The Giant Acquisition Machine called Oracle is at it again. This time they spend another handsome $1B to acquire ATG Technology Group, a leading provider of eCommerce Software.
Oracle announced today that it has agreed to acquire Art Technology Group, Inc. (NASDAQ: ARTG), a leading provider of eCommerce software and related on demand commerce optimization applications, through a cash merger for $6.00 per share, or approximately $1.0 billion. ATG’s solutions enable enterprises to provide a cohesive online customer experience with sophisticated merchandising, marketing, content personalization, automated recommendations, and live-help services.
ATG’s eCommerce software platform is the industry’s top-ranked, cross-channel commerce solution and is highly complementary to Oracle’s CRM, ERP, Retail, and Supply Chain applications, as well as its portfolio of middleware and business intelligence technologies. ATG also offers on demand commerce optimization applications that provide companies with an online presence, the ability to improve customer satisfaction through immediate service response and automated recommendations.

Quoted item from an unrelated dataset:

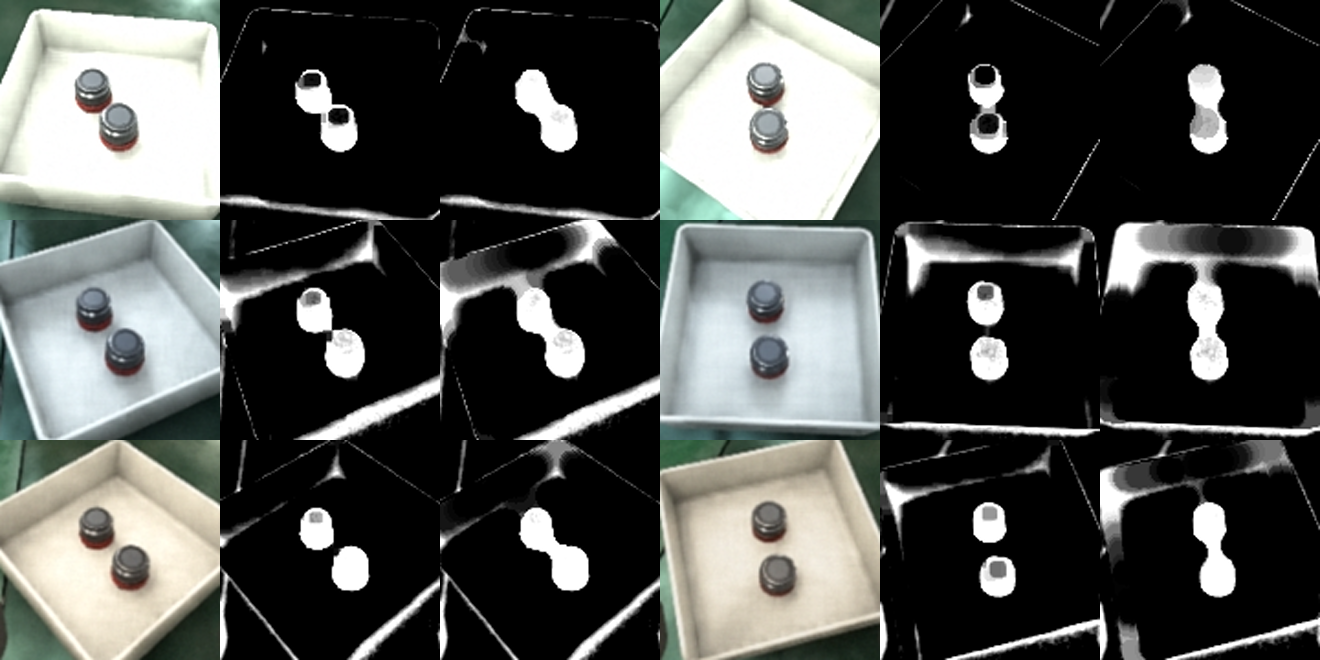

Together Oracle and ATG expect to help businesses grow revenue, strengthen customer loyalty, improve brand value, achieve better operating results, and increase business agility across online and traditional commerce environments.
Not only are the solution sets are very complimentary, but it also allows each to address gaps in their solution portfolio. Oracle has had a significant hole in terms of eCommerce capability needed by their ERP, CRM, and supply chain clients. ATG has lacked enterprise order management and CRM capabilities required by their more sophisticated clients. Together these offerings will make a compelling pairing, though productization and packaging of the offering may remain a challenge for the near future.
Some additional thoughts:
· Commerce is converging and client needs will span channels and capability. The trend of “dropping the e from eCommerce” is something we have been talking about for some time, as eCommerce solutions are leveraged not only on the web but also in the call center, to drive mobile commerce, and increasingly in the store or branch. This is now becoming something our clients at Forrester are looking for in their next generation of commerce solutions. For Oracle this trend was beginning to present a threat as they lacked a capable B2C oriented eCommerce platform. For ATG this represents a response to the moves IBM and GSI have made to develop cross-channel enterprise commerce solutions.
· Don't worry ATG will get buried in a bone yard. I expect ATG’s products to gain additional wind at their back while also focusing on thier core differentiators of merchandising tools, commerce content capability, and driving relevance at the customer touch-points. Oracles acquisition can also clarify the answers to ATG's questions related to order management and supply chain requirements.
· There is a significant overlap in customers but integration of the product will remain tricky and possibly slow. Merging the products, sales forces, roadmaps of large organizations is difficult. Many, many books have been written trying to help people get this right. For Oracle there are existing commerce solutions in iStore and Siebel which need to be rationalized with ATG’s products. Oracle has had an IT orientation, selling into the technology teams and seeking to drive value to the CIO. ATG has had a largely business orientation seeking to drive the goals and objectives of the channel leaders and CMO, which has also led them to introduce on-demand hosted offerings. Determining how to combine and sell these products and normalize the cultural approaches may be very challenging.